Of these, 82 are operational and 62 have secured funding, with projects spanning energy-intensive sectors such as aluminium, cement, chemicals, steel, and fuels for aviation and shipping. Methanol, aviation fuels, and ammonia have emerged as the top three focus areas.

Regarding the Middle East’s contribution, the region currently accounts for nearly 9% of all clean industry projects tracked worldwide, led by Egypt (29), Oman (21), Jordan (14), Morocco (14), the UAE (6), Saudi Arabia (5), and Algeria (1). Egypt, Oman, Jordan, and Morocco are also ranked among the world’s top 20 countries by project count.

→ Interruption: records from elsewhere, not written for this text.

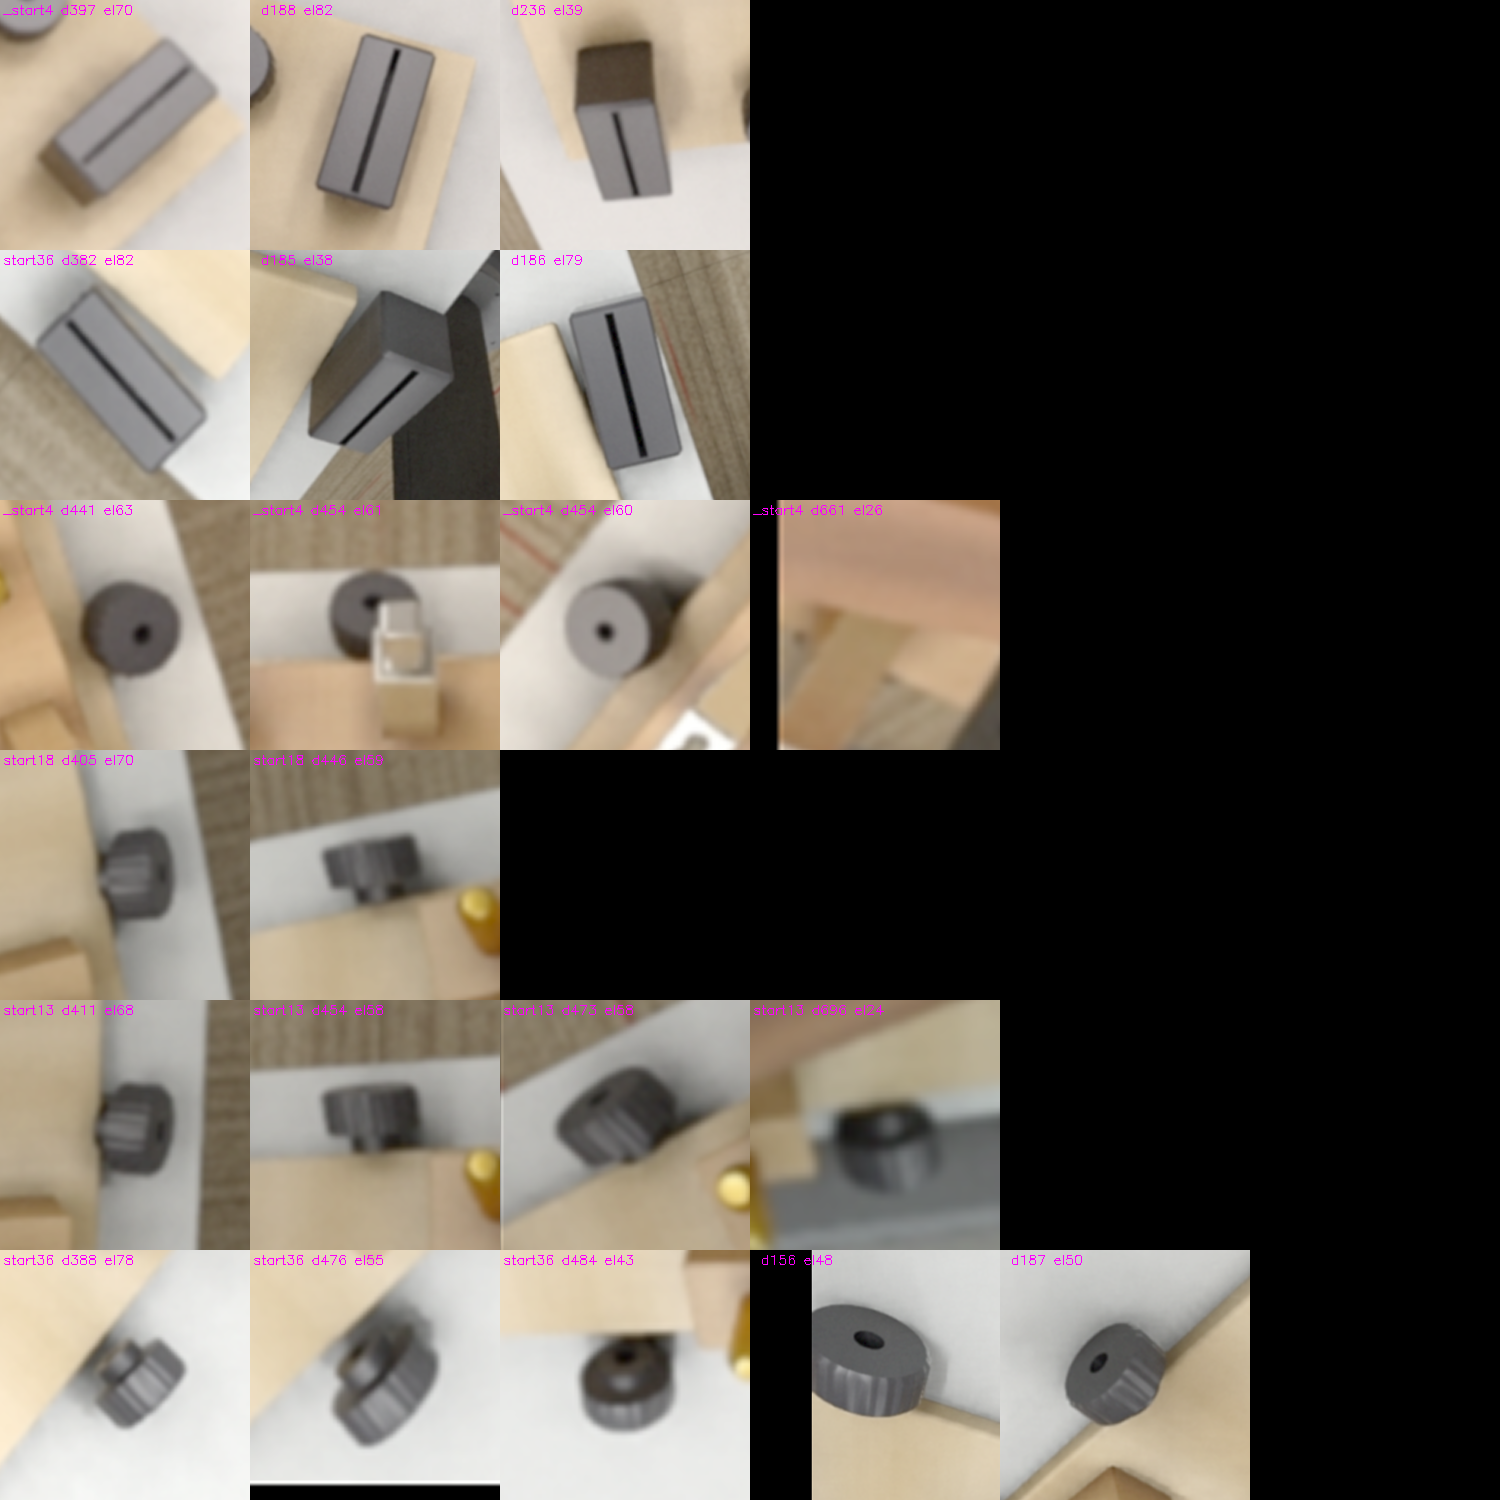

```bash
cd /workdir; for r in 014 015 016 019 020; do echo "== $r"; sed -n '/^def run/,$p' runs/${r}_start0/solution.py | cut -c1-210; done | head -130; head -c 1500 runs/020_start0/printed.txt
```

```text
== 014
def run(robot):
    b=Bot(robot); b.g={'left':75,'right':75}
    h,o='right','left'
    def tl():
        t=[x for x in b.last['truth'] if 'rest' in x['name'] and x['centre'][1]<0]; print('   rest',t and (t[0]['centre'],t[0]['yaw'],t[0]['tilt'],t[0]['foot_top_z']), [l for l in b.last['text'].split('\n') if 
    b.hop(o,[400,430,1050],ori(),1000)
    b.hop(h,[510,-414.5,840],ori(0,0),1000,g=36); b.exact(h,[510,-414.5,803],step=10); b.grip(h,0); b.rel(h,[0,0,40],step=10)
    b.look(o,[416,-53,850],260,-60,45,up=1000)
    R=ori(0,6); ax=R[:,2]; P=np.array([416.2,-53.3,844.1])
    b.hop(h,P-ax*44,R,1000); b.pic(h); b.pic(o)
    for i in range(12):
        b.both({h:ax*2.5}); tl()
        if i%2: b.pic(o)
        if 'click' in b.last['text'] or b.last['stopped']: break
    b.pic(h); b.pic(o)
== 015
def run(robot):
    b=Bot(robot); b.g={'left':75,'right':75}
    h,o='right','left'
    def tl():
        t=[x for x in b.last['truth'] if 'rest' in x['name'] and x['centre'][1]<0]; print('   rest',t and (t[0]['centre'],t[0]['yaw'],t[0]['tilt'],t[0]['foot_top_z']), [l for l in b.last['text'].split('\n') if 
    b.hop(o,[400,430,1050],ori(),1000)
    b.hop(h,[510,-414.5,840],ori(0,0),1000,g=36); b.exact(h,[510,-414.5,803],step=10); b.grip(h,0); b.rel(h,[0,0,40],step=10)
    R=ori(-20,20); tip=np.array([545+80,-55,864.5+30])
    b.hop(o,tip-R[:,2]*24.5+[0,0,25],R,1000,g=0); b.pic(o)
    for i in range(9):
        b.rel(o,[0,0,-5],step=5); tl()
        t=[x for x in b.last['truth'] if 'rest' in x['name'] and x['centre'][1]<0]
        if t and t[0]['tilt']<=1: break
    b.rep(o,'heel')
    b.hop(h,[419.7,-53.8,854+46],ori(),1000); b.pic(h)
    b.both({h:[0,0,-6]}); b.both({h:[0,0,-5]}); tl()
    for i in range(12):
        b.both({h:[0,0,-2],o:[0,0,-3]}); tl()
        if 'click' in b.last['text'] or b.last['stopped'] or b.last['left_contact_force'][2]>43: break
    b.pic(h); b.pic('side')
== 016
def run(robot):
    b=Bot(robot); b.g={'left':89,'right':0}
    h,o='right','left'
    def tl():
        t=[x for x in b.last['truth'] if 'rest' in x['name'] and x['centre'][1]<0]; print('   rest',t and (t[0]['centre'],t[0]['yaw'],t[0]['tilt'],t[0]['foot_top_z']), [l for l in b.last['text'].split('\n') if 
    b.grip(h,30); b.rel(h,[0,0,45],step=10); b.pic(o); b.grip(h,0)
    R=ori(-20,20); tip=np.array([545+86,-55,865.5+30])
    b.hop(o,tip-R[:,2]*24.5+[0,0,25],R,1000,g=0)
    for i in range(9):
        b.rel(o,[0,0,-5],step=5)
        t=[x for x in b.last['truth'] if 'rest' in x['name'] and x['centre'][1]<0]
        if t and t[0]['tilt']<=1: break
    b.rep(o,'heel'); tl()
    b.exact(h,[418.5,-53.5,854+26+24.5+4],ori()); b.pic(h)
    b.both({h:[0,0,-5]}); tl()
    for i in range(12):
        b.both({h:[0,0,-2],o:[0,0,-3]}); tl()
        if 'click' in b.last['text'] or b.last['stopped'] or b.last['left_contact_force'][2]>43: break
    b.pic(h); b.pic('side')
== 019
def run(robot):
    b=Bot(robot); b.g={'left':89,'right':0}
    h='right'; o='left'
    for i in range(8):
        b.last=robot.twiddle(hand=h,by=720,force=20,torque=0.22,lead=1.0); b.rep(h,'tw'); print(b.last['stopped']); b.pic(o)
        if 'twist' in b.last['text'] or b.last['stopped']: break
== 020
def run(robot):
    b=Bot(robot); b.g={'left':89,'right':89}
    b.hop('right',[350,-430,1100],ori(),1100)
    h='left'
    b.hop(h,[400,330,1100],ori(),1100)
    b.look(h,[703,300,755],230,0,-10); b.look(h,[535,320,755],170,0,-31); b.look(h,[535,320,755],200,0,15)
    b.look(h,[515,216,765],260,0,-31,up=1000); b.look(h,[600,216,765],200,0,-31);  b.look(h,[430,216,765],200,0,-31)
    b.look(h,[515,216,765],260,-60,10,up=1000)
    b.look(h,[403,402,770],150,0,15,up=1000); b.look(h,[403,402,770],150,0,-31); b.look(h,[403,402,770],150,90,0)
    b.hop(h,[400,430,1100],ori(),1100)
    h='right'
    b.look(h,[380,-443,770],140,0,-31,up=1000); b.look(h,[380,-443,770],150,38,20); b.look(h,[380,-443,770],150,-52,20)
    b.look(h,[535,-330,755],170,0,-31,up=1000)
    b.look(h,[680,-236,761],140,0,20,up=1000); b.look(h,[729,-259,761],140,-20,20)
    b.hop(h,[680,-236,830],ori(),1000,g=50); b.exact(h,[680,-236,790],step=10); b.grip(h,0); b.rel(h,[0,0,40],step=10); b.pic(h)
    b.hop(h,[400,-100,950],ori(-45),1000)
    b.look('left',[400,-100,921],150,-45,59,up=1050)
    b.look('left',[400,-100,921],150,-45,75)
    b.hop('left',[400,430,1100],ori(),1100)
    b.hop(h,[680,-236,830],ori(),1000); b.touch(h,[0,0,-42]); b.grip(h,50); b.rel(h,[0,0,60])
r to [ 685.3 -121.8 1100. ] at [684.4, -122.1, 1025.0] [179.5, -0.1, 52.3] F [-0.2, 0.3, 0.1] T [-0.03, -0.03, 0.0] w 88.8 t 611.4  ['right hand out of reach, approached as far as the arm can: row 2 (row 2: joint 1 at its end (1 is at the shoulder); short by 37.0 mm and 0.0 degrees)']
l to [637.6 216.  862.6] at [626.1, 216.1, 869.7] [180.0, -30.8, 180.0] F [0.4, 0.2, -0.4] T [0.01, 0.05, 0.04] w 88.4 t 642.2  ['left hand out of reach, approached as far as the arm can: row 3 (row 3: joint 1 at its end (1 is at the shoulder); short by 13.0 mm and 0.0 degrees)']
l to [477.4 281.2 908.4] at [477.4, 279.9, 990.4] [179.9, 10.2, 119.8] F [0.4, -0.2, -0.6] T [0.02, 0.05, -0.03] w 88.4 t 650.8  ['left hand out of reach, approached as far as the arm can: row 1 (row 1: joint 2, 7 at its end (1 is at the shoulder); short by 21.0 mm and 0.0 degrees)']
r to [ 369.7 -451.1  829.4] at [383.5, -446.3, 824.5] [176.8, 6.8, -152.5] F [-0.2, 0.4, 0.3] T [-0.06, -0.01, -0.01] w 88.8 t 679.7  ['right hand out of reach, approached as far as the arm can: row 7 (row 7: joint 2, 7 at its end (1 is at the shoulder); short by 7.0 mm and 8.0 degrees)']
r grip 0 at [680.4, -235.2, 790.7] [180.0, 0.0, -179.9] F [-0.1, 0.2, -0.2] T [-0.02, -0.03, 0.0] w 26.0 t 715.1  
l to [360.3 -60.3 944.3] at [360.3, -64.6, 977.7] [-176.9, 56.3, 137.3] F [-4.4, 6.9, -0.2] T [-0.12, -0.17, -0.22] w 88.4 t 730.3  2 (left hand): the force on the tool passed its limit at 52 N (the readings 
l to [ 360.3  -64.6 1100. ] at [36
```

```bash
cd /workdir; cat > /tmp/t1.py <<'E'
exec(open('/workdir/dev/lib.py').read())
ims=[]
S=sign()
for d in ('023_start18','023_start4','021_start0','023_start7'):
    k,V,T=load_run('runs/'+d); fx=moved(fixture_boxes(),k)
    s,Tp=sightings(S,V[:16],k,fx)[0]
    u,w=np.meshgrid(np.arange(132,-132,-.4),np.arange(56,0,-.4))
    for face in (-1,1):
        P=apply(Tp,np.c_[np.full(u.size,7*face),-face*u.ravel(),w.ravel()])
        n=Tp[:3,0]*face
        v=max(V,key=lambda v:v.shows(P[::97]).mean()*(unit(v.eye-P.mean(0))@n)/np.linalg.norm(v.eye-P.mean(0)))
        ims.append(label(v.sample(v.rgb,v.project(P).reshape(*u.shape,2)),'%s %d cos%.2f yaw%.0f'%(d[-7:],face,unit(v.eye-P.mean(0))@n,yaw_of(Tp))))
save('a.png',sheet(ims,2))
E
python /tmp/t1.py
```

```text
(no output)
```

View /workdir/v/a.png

However, only two projects in the region—one each in Oman and Saudi Arabia—have reached FID status, with 88 others in various stages of development. Collectively, these projects represent an estimated USD 304.3 billion investment opportunity, according to data from the Global Project Tracker.

Europe leads globally with 224 clean industrial projects, followed by China with 148. However, when it comes to project delivery, China, the world’s second-largest economy, leads the race with 54 projects at FID, compared to Europe’s 35. Of the 19 projects to secure funding in 2025, 12 are based in China.

Outside China, the report notes, 70 projects worldwide are considered “poised” for investment based on partial financing, offtake agreements, or technology. “These projects, primarily focused on low-carbon ammonia, sustainable aviation fuels, and green cement and steel, represent an immediate USD 140 billion opportunity,” the report states, adding that four of these high-potential projects are located in the MENAT (MENA + Turkey) region.

In the Middle East, countries are increasingly viewing clean energy as a policy option, as their economies seek to pivot away from an over-reliance on oil-based revenue streams. Assisting in this transition are the region’s sovereign wealth funds (SWFs), which are increasingly investing in critical minerals and downstream energy transition projects. As of July 2025, SWFs in the Middle East and North Africa (MENA) region were managing over USD 5 trillion in assets, with Saudi Arabia and the United Arab Emirates (UAE) accounting for two-thirds of the region’s efforts.

Many Middle Eastern SWFs have invested in critical mineral and energy transition projects both domestically and internationally. For example, Saudi Arabia’s Public Investment Fund (PIF) is now a majority shareholder of US-based Lucid Motors, having invested USD 1 billion into the automaker. Manara Minerals, a joint venture between PIF and Ma’aden that invests in global mining assets in emerging markets, invested USD 2.5 billion for a 10% stake in Vale Base Metals.

The Qatar Investment Authority (QIA) has emerged as the largest institutional investor in the global mining company Glencore, in addition to investing USD 180 million in TechMet, a US/Ireland company that invests in critical mineral projects worldwide.

Technology developers have also attracted SWF capital. Massachusetts-based Ascend Elements received investment from both QIA and Oman’s SWF, the Oman Investment Authority (OIA). QIA also invested in solid-state innovator QuantumScape, while OIA has invested in silicon anode developer Group14.